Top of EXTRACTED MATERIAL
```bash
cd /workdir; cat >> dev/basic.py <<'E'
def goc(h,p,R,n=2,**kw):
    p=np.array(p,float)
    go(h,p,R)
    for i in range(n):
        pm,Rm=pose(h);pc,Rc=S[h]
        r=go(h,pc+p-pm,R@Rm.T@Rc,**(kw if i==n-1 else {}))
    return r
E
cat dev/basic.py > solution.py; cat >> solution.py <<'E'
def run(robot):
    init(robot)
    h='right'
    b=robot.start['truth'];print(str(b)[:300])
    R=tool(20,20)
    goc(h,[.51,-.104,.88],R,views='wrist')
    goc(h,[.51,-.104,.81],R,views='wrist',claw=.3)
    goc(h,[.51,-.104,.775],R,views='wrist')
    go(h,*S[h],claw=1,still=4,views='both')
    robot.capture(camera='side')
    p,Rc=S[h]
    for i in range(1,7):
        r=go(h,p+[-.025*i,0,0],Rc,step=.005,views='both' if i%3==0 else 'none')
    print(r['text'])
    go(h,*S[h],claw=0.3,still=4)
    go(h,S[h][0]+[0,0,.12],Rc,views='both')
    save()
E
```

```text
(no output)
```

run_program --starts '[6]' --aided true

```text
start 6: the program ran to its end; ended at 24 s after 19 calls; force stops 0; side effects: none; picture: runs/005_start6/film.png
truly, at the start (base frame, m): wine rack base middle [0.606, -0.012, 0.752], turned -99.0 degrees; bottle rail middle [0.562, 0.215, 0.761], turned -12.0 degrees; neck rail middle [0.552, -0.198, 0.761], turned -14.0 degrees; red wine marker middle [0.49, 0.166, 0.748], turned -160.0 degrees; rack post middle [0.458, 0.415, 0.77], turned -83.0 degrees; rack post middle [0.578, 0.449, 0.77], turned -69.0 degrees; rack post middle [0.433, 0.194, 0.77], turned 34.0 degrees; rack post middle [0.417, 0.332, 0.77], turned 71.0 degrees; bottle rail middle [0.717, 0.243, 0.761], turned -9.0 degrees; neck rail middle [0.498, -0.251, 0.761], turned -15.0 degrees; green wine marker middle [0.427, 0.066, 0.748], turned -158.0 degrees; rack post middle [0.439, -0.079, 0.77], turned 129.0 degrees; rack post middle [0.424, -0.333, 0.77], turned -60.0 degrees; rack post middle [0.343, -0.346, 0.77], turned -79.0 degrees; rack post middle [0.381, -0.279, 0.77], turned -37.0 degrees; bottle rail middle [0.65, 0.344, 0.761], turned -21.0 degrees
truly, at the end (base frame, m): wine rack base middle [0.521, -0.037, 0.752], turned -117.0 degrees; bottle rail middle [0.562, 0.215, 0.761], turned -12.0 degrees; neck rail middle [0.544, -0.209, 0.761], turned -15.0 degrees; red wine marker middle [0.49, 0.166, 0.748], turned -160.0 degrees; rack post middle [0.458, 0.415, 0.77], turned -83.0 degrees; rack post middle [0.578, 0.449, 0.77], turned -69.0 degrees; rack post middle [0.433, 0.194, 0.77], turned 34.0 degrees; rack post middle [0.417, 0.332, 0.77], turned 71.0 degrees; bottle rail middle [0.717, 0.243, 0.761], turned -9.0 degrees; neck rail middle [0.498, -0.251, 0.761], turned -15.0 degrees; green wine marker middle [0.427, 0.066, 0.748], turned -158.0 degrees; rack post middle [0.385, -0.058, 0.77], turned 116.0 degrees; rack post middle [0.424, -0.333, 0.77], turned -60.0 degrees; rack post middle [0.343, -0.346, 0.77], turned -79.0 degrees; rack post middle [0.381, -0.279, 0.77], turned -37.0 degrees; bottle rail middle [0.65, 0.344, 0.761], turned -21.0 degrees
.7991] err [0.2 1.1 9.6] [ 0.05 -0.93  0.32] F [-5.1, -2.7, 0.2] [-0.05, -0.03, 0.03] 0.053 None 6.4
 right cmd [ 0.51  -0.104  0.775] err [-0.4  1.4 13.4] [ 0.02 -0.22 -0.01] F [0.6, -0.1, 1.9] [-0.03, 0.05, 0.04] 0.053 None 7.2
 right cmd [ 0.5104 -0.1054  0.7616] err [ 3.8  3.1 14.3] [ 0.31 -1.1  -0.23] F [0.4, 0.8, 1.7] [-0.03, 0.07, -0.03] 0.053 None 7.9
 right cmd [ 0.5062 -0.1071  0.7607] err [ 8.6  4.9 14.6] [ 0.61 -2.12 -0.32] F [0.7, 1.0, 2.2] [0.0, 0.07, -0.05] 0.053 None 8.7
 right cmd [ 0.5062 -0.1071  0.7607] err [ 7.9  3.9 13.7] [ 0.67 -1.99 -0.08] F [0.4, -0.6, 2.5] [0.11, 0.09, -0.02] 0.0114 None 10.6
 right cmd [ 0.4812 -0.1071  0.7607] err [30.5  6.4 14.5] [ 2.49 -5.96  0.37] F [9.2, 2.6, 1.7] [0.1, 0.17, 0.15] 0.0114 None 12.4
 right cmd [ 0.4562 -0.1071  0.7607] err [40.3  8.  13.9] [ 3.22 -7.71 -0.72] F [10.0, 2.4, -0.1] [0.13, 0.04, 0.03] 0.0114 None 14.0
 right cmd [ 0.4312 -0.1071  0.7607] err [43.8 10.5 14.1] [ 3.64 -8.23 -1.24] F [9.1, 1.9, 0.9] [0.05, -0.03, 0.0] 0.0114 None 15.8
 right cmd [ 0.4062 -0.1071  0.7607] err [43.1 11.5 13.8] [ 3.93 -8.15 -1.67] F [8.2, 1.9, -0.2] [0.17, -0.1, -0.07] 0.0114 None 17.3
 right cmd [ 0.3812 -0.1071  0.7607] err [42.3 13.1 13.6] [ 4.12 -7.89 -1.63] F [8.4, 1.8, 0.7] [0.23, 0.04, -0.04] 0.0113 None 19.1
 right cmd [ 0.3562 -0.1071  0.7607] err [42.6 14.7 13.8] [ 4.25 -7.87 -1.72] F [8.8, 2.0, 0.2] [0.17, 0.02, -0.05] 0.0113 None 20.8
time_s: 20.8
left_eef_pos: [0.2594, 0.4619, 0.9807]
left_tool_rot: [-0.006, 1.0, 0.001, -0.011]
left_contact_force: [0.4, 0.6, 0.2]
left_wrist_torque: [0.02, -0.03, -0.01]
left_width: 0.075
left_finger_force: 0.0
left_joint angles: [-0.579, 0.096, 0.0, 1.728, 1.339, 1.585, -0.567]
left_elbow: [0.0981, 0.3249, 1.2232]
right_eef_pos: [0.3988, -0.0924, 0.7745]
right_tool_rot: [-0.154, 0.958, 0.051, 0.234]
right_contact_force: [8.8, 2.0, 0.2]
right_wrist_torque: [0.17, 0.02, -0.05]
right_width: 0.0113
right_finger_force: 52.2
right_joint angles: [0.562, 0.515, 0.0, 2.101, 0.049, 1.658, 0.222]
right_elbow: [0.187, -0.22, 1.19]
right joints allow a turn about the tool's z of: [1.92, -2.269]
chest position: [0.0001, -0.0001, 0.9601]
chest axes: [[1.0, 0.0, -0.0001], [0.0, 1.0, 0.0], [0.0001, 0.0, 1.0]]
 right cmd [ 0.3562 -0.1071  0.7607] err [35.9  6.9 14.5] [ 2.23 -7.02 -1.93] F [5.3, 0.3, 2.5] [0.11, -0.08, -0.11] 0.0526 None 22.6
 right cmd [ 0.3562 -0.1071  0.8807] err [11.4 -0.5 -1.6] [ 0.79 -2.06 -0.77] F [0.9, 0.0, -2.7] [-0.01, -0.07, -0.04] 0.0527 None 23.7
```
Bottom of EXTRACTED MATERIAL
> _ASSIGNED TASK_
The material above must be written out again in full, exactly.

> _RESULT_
```bash
cd /workdir; cat >> dev/basic.py <<'E'
def goc(h,p,R,n=2,**kw):
    p=np.array(p,float)
    go(h,p,R)
    for i in range(n):
        pm,Rm=pose(h);pc,Rc=S[h]
        r=go(h,pc+p-pm,R@Rm.T@Rc,**(kw if i==n-1 else {}))
    return r
E
cat dev/basic.py > solution.py; cat >> solution.py <<'E'
def run(robot):
    init(robot)
    h='right'
    b=robot.start['truth'];print(str(b)[:300])
    R=tool(20,20)
    goc(h,[.51,-.104,.88],R,views='wrist')
    goc(h,[.51,-.104,.81],R,views='wrist',claw=.3)
    goc(h,[.51,-.104,.775],R,views='wrist')
    go(h,*S[h],claw=1,still=4,views='both')
    robot.capture(camera='side')
    p,Rc=S[h]
    for i in range(1,7):
        r=go(h,p+[-.025*i,0,0],Rc,step=.005,views='both' if i%3==0 else 'none')
    print(r['text'])
    go(h,*S[h],claw=0.3,still=4)
    go(h,S[h][0]+[0,0,.12],Rc,views='both')
    save()
E
```

```text
(no output)
```

run_program --starts '[6]' --aided true

```text
start 6: the program ran to its end; ended at 24 s after 19 calls; force stops 0; side effects: none; picture: runs/005_start6/film.png
truly, at the start (base frame, m): wine rack base middle [0.606, -0.012, 0.752], turned -99.0 degrees; bottle rail middle [0.562, 0.215, 0.761], turned -12.0 degrees; neck rail middle [0.552, -0.198, 0.761], turned -14.0 degrees; red wine marker middle [0.49, 0.166, 0.748], turned -160.0 degrees; rack post middle [0.458, 0.415, 0.77], turned -83.0 degrees; rack post middle [0.578, 0.449, 0.77], turned -69.0 degrees; rack post middle [0.433, 0.194, 0.77], turned 34.0 degrees; rack post middle [0.417, 0.332, 0.77], turned 71.0 degrees; bottle rail middle [0.717, 0.243, 0.761], turned -9.0 degrees; neck rail middle [0.498, -0.251, 0.761], turned -15.0 degrees; green wine marker middle [0.427, 0.066, 0.748], turned -158.0 degrees; rack post middle [0.439, -0.079, 0.77], turned 129.0 degrees; rack post middle [0.424, -0.333, 0.77], turned -60.0 degrees; rack post middle [0.343, -0.346, 0.77], turned -79.0 degrees; rack post middle [0.381, -0.279, 0.77], turned -37.0 degrees; bottle rail middle [0.65, 0.344, 0.761], turned -21.0 degrees
truly, at the end (base frame, m): wine rack base middle [0.521, -0.037, 0.752], turned -117.0 degrees; bottle rail middle [0.562, 0.215, 0.761], turned -12.0 degrees; neck rail middle [0.544, -0.209, 0.761], turned -15.0 degrees; red wine marker middle [0.49, 0.166, 0.748], turned -160.0 degrees; rack post middle [0.458, 0.415, 0.77], turned -83.0 degrees; rack post middle [0.578, 0.449, 0.77], turned -69.0 degrees; rack post middle [0.433, 0.194, 0.77], turned 34.0 degrees; rack post middle [0.417, 0.332, 0.77], turned 71.0 degrees; bottle rail middle [0.717, 0.243, 0.761], turned -9.0 degrees; neck rail middle [0.498, -0.251, 0.761], turned -15.0 degrees; green wine marker middle [0.427, 0.066, 0.748], turned -158.0 degrees; rack post middle [0.385, -0.058, 0.77], turned 116.0 degrees; rack post middle [0.424, -0.333, 0.77], turned -60.0 degrees; rack post middle [0.343, -0.346, 0.77], turned -79.0 degrees; rack post middle [0.381, -0.279, 0.77], turned -37.0 degrees; bottle rail middle [0.65, 0.344, 0.761], turned -21.0 degrees
.7991] err [0.2 1.1 9.6] [ 0.05 -0.93  0.32] F [-5.1, -2.7, 0.2] [-0.05, -0.03, 0.03] 0.053 None 6.4
 right cmd [ 0.51  -0.104  0.775] err [-0.4  1.4 13.4] [ 0.02 -0.22 -0.01] F [0.6, -0.1, 1.9] [-0.03, 0.05, 0.04] 0.053 None 7.2
 right cmd [ 0.5104 -0.1054  0.7616] err [ 3.8  3.1 14.3] [ 0.31 -1.1  -0.23] F [0.4, 0.8, 1.7] [-0.03, 0.07, -0.03] 0.053 None 7.9
 right cmd [ 0.5062 -0.1071  0.7607] err [ 8.6  4.9 14.6] [ 0.61 -2.12 -0.32] F [0.7, 1.0, 2.2] [0.0, 0.07, -0.05] 0.053 None 8.7
 right cmd [ 0.5062 -0.1071  0.7607] err [ 7.9  3.9 13.7] [ 0.67 -1.99 -0.08] F [0.4, -0.6, 2.5] [0.11, 0.09, -0.02] 0.0114 None 10.6
 right cmd [ 0.4812 -0.1071  0.7607] err [30.5  6.4 14.5] [ 2.49 -5.96  0.37] F [9.2, 2.6, 1.7] [0.1, 0.17, 0.15] 0.0114 None 12.4
 right cmd [ 0.4562 -0.1071  0.7607] err [40.3  8.  13.9] [ 3.22 -7.71 -0.72] F [10.0, 2.4, -0.1] [0.13, 0.04, 0.03] 0.0114 None 14.0
 right cmd [ 0.4312 -0.1071  0.7607] err [43.8 10.5 14.1] [ 3.64 -8.23 -1.24] F [9.1, 1.9, 0.9] [0.05, -0.03, 0.0] 0.0114 None 15.8
 right cmd [ 0.4062 -0.1071  0.7607] err [43.1 11.5 13.8] [ 3.93 -8.15 -1.67] F [8.2, 1.9, -0.2] [0.17, -0.1, -0.07] 0.0114 None 17.3
 right cmd [ 0.3812 -0.1071  0.7607] err [42.3 13.1 13.6] [ 4.12 -7.89 -1.63] F [8.4, 1.8, 0.7] [0.23, 0.04, -0.04] 0.0113 None 19.1
 right cmd [ 0.3562 -0.1071  0.7607] err [42.6 14.7 13.8] [ 4.25 -7.87 -1.72] F [8.8, 2.0, 0.2] [0.17, 0.02, -0.05] 0.0113 None 20.8
time_s: 20.8
left_eef_pos: [0.2594, 0.4619, 0.9807]
left_tool_rot: [-0.006, 1.0, 0.001, -0.011]
left_contact_force: [0.4, 0.6, 0.2]
left_wrist_torque: [0.02, -0.03, -0.01]
left_width: 0.075
left_finger_force: 0.0
left_joint angles: [-0.579, 0.096, 0.0, 1.728, 1.339, 1.585, -0.567]
left_elbow: [0.0981, 0.3249, 1.2232]
right_eef_pos: [0.3988, -0.0924, 0.7745]
right_tool_rot: [-0.154, 0.958, 0.051, 0.234]
right_contact_force: [8.8, 2.0, 0.2]
right_wrist_torque: [0.17, 0.02, -0.05]
right_width: 0.0113
right_finger_force: 52.2
right_joint angles: [0.562, 0.515, 0.0, 2.101, 0.049, 1.658, 0.222]
right_elbow: [0.187, -0.22, 1.19]
right joints allow a turn about the tool's z of: [1.92, -2.269]
chest position: [0.0001, -0.0001, 0.9601]
chest axes: [[1.0, 0.0, -0.0001], [0.0, 1.0, 0.0], [0.0001, 0.0, 1.0]]
 right cmd [ 0.3562 -0.1071  0.7607] err [35.9  6.9 14.5] [ 2.23 -7.02 -1.93] F [5.3, 0.3, 2.5] [0.11, -0.08, -0.11] 0.0526 None 22.6
 right cmd [ 0.3562 -0.1071  0.8807] err [11.4 -0.5 -1.6] [ 0.79 -2.06 -0.77] F [0.9, 0.0, -2.7] [-0.01, -0.07, -0.04] 0.0527 None 23.7
```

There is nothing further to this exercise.